When you say you're overwhelmed, and like, there's a tone to this kind of, like, "I'm just so overwhelmed." It's like this exasperated overwhelm. What are you hoping that story will give you? What are you hoping that story will create for you within yourself, within others? What's the subtext here? Yeah? What's the subtext that you've maybe never even thought to look at? What would it mean, what would it feel like in your body to ask for that thing directly instead?
I know, it's gaspy. It's like... But that's the work, my love. That's the work. That's where it starts. So, take a breath. Be kind to yourself. Be gentle with yourself. And start asking, what's the what under what I'm actually saying out loud, what I'm actually believing, what I'm actually sharing, what I'm actually doing? What's the what under it all, and how does it keep me from actually stepping into the life that I truly want to live? Because that's the next step, is to actually dream up that life that you want to live so you can start taking steps to truly live it.
You're doing great, baby. I mean it. You truly are. I'm sending lots of love your way, lots of care. Hey, if you're enjoying the show, you know it would be so groovy. Would you follow it wherever you, wherever you listen to it? And could you give me one of those five-star ratings and reviews? It's not like a vanity metric for me. I couldn't care less. I ask because algorithms. The more ratings, the more reviews, the higher the show ranks. The higher the show ranks, the more likely it is to be shared in search. The more it's shared in search, the more people get to hear it. This free offering—well it's free to you, it's very expensive on my end—but this free-to-you offering is my way of being of service. I do it with a lot of heart, a lot of care, a lot of integrity, a lot of honesty, a lot of research, a lot of thinking. And I really want it to get into a lot of ears.

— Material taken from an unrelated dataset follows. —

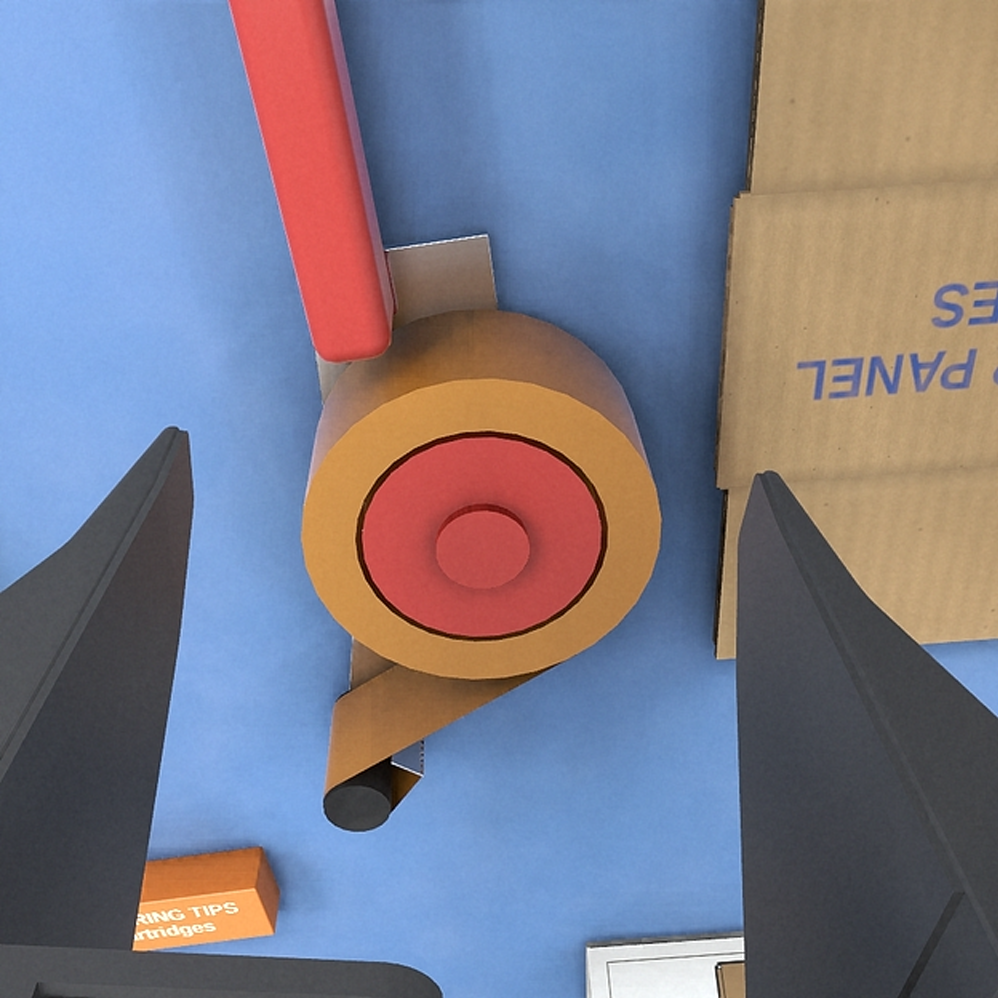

So thank you in advance for sharing it on social media, sharing it in your communities, in your Substack, in your online groups, in your in-person groups, and giving it that five-star rating and review. I adore you. Thank you for being here. Oh, don't beat yourself up if you've been doing this. I should have said that at the top, but listen, we're saying it now. If you've been doing this, don't be mean to you about it. That's antithetical to all our work. Don't do that. Be gentle.
Let's do what we do. Gentle hand on your heart should you feel so moved. And remember, you are safe. You are held. You are loved. And when one of us heals, we help heal the world. Be well my beauty. Talk to you soon. Ciao.